Enormous spending hinging on returns that could be a fantasy
Morgan Stanley projects Big Tech could spend about $3 trillion on AI infrastructure through 2028, with only half funded from operating cash flows. If demand slows or steadies below expectations, capacity could be overbuilt, leaving debt and lenders exposed. Luria points to the dot-com era, when debt-financed build-outs—like fiber networks—helped fuel a market collapse. The same dynamic could repeat if billions are sunk into data centers that aren’t ultimately needed.
Circular deals raise even more concern
Some investments appear circular. Nvidia announced a roughly $100 billion deal to finance OpenAI’s data centers; OpenAI would then use Nvidia chips in those facilities. Critics say such arrangements can inflate apparent demand—vendors effectively funding customers to buy their products—echoing practices seen at smaller scales and during past bubbles.

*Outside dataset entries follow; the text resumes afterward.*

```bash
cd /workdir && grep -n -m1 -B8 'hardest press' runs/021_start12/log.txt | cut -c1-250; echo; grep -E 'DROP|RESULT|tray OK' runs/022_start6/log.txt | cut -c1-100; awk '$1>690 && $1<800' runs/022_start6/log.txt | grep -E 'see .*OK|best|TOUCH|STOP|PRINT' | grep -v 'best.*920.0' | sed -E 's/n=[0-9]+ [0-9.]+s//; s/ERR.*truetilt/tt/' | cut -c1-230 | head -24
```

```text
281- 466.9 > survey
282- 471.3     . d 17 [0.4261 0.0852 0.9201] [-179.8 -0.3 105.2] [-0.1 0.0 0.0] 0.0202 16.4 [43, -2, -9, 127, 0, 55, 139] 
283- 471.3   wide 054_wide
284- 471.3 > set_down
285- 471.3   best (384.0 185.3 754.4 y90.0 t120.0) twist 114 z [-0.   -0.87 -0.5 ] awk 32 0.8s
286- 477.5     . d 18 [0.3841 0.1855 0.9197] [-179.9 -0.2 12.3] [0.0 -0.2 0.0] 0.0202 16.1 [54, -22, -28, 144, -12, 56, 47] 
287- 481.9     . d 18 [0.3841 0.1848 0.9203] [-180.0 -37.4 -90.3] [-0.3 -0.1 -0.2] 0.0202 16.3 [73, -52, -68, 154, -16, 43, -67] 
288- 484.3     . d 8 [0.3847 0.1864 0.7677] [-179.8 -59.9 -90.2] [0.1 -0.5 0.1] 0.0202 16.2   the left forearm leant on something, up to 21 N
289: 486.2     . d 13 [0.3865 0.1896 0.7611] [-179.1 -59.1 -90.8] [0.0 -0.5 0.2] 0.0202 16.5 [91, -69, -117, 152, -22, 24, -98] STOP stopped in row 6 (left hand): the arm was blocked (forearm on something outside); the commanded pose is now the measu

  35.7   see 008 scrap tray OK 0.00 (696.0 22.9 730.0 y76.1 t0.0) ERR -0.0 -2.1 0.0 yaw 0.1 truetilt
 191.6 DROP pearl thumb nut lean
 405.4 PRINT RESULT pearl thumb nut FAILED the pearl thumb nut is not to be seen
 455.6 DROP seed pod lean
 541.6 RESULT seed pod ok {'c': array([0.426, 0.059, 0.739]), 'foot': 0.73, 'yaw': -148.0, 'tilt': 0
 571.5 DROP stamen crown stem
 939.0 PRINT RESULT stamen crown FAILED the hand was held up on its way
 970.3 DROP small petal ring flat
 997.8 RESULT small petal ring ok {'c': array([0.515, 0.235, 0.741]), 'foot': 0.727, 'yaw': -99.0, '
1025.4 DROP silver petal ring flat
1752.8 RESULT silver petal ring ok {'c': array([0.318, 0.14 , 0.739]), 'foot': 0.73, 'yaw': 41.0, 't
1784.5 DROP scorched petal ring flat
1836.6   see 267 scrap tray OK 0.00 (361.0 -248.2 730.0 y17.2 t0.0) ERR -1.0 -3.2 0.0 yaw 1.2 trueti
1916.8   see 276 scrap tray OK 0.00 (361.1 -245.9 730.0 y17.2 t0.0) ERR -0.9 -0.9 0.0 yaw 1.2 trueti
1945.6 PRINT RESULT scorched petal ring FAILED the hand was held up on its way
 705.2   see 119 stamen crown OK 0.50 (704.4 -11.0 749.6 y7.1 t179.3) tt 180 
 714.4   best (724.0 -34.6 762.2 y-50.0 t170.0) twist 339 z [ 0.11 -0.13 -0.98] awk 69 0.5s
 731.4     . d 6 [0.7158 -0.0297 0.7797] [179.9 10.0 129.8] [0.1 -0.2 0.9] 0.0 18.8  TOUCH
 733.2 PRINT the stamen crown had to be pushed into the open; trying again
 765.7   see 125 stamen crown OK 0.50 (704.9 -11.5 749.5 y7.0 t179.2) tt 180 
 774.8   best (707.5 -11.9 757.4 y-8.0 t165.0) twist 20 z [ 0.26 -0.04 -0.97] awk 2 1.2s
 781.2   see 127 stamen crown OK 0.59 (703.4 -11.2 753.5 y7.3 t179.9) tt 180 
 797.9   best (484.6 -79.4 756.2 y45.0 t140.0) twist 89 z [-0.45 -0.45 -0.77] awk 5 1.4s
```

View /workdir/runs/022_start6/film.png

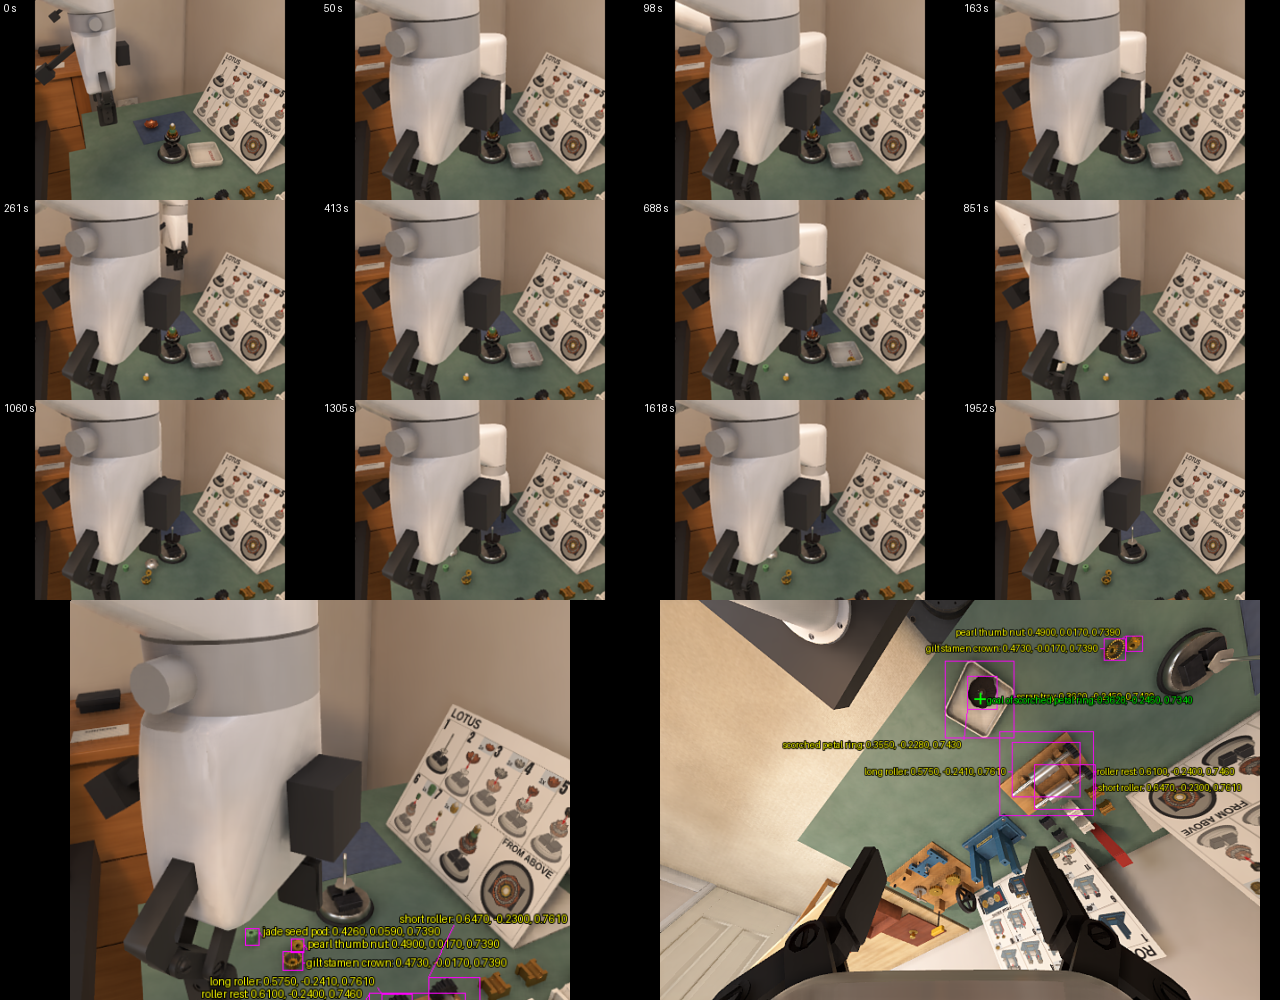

Smaller players are also entwined. CoreWeave, once a crypto-mining startup, pivoted to AI-focused data centers and now rents capacity to major AI firms. OpenAI struck deals that exchanged use of CoreWeave capacity for equity, which OpenAI could then use to pay for services. Nvidia owns part of CoreWeave and guaranteed to absorb unused capacity through 2032—another form of backstop that can mask real market demand. Acemoglu warns these structures could form a fragile “house of cards.”
Some high-profile investors see a pop coming
Signs of market nervousness are appearing. Peter Thiel reportedly sold an entire Nvidia stake; SoftBank trimmed a large holding. Michael Burry—famous for betting against the housing bubble in 2008—has publicly bet against Nvidia, accusing the industry of accounting tricks and circular financing that mask true end demand. Burry argues many customers are effectively funded by their suppliers.
Even some industry leaders admit excessive enthusiasm. OpenAI’s Sam Altman told reporters investors as a whole are “overexcited about AI,” while still calling AI “the most important thing to happen in a very long time.” Google CEO Sundar Pichai acknowledged “elements of irrationality” in the market and noted no company would be immune if a bubble burst.
Bottom line
The debate over whether an AI bubble exists pits those who stand to gain from continued, rapid spending against those who see speculative financing, rising debt, off-balance-sheet structures, circular deals and uncertain near-term demand. The scale of planned infrastructure investment and the financial engineering supporting it raise questions about what happens if growth doesn’t match expectations—questions that echo the warnings of prior tech bubbles.